Miller Argent adopt RFid mobile solution at Ffos-y-fran

The Ffos-y-fran Land Reclamation Scheme is the third and final phase of the East Merthyr Reclamation Scheme that involves some 406ha of derelict land east of Merthyr Tydfil, in South Wales. Miller Group and Argent Group both became involved in Ffos-y-fran in 1996 as a result of discussions with local businessman and entrepreneur Bernard Llewellyn.

As a result, Miller Argent (South Wales) Ltd was formed in 2002 with the aim of taking forward the Ffos-y-fran Land Reclamation Scheme.

The East Merthyr Land Reclamation Scheme (EMLRS) was first conceived by the former Merthyr Tydfil Borough Council (MTBC) and the now defunct Mid Glamorgan County Council in the mid-1980s. It was established as a three-phase exercise to bring about the reclamation of a large area of derelict and dangerous land at minimal cost to the public purse. This was only made possible by the Council’s entering into agreements with British Coal allowing them to recover the underlying coals in return for them taking the responsibility for carrying out and paying for the reclamation works. The scheme was granted deemed planning consent in 1988, Phase I by Merthyr Tydfil Borough Council and Phases II and III by Mid Glamorgan County Council.

The EMLRS was the subject of extensive public consultation during its inception. The stated aim was to improve the environment of East Merthyr by reclaiming extensive tracts of derelict land, stabilizing the ground, introducing structural landscaping and, where appropriate, providing major infrastructure works to allow for future ‘built’ development. While the sites/phases were physically distinct and separated by highways, all three phases were interdependent in order to allow for the efficient dispersal of surface water run-off and to provide an integrated landscape restoration strategy.

Phases 1 and 2 of the EMLRS were completed during the period 1991–1997 and Merthyr Tydfil County Borough Council (MTCBC) received the Millennium Marquee Award (a unique environmental award) in recognition of the immense environmental improvement the scheme brought to the community.

Phase 3 was not started due to land ownership issues, though these were later resolved.
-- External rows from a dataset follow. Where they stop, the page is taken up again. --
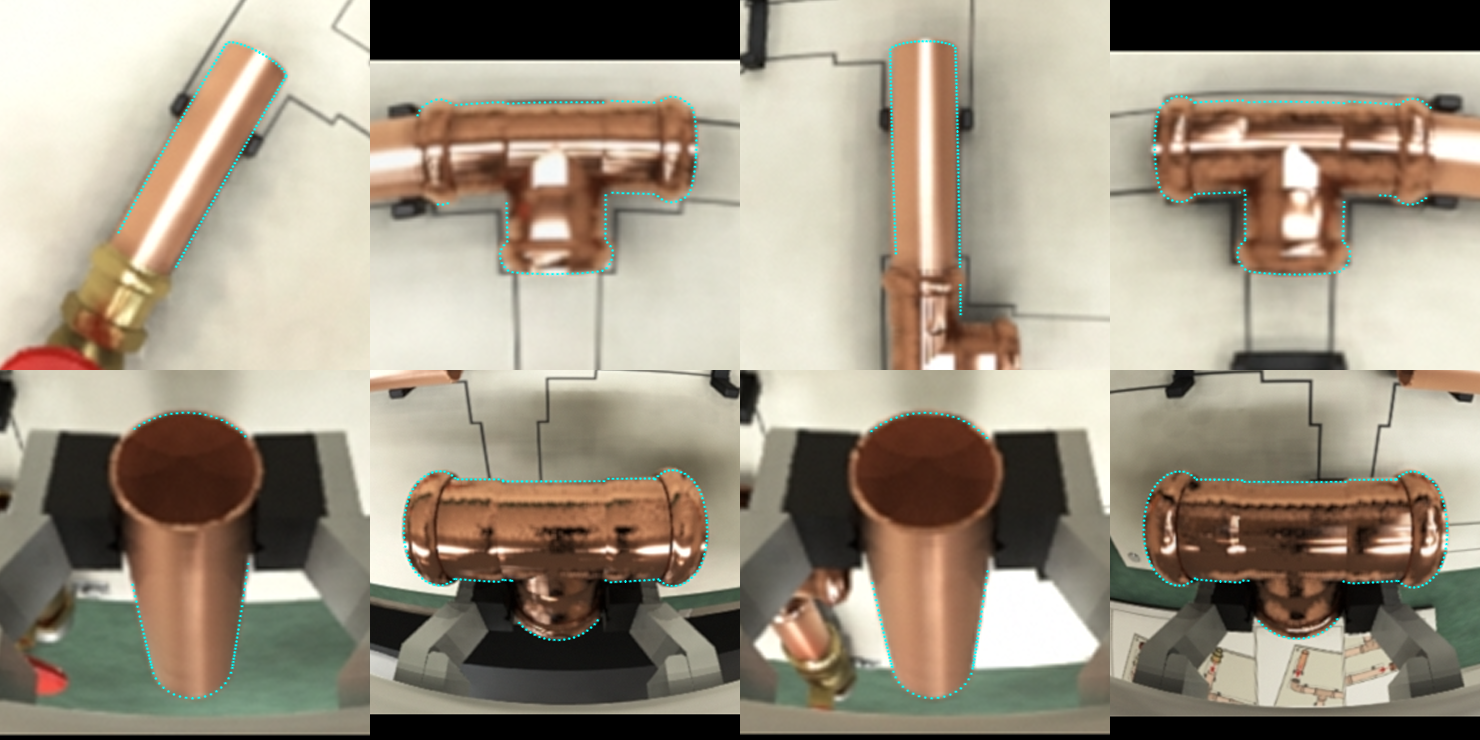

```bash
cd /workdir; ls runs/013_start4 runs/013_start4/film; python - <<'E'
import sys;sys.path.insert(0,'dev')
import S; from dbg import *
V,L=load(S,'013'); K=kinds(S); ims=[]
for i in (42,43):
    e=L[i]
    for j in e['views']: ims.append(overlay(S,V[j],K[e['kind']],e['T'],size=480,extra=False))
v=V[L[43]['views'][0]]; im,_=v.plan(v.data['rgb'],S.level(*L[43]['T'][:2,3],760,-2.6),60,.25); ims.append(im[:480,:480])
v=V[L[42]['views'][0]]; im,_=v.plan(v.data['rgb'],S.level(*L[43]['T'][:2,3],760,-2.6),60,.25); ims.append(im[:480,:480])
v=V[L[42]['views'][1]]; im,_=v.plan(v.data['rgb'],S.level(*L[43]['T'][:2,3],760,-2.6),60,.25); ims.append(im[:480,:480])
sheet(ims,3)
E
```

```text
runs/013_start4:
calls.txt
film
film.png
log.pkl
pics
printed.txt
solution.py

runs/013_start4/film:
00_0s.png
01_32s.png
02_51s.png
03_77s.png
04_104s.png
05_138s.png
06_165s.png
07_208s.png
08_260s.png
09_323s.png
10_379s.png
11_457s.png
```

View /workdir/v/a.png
Miller Argent own the rights to the majority of the land at Ffos-y-fran and, following discussions with the Council, submitted a completely new planning application for Phase 3, called the Ffos-y-fran Land Reclamation Scheme (FLRS).

The FLRS planning application was submitted in May 2003 and was ‘called in’ by the National Assembly for Wales for it to determine. The FLRS differed from the EMLRS in that the scheme fell entirely within the jurisdiction of MTCBC and provided for the reclamation of additional areas of derelict land and the recovery of additional coals which would otherwise have been sterilized.

The scheme was designed to ensure that the huge area of acute dereliction and associated dangers (due to the remnants of defunct deep mining for coal and iron ore; land instability; and historic over-tipping and unlawful waste tips) would be properly excavated, stabilized and, where appropriate, removed from site; with the land then being progressively restored for beneficial after-use.

A Planning Public Inquiry was held in September 2004. There were no objections from statutory consultees and Merthyr Tydfil County Borough Council voted to fully support the scheme. Objectors included the Merthyr Initiative Group and the Merthyr Anti-Opencast Campaign, together with a small number of local residents.

The scheme involves the excavation of approximately 125 million cubic metres of overburden and addresses a 2 million tonne deficit of soils. The scheme will facilitate the recovery of approximately 11 million tonnes of Welsh dry steam coal. Coaling must be completed within fifteen and a quarter years from the date of commencement, and the complete restoration works must be completed within seventeen and a half years from commencement, followed by a five-year period of aftercare.

Serious fuel management

In June 2007, Miller Argent (South West) Ltd signed a record-breaking deal with Finning UK for the supply of plant and support services worth £65 million. The deal represented the largest single-site plant and service contract ever to be signed in the UK. In total, 46 Caterpillar machines were purchased and delivered to the Ffos-y-fran Land Reclamation Scheme.

Obviously, with this amount of plant comes a necessary evil – a huge annual fuel spend to monitor and control.

Midlands-based fuel-management experts Liquid Management Solutions Ltd (LMS) took up the invitation and challenge to supply the prestigious long-term project with their proven radio frequency identification (RFid) solutions.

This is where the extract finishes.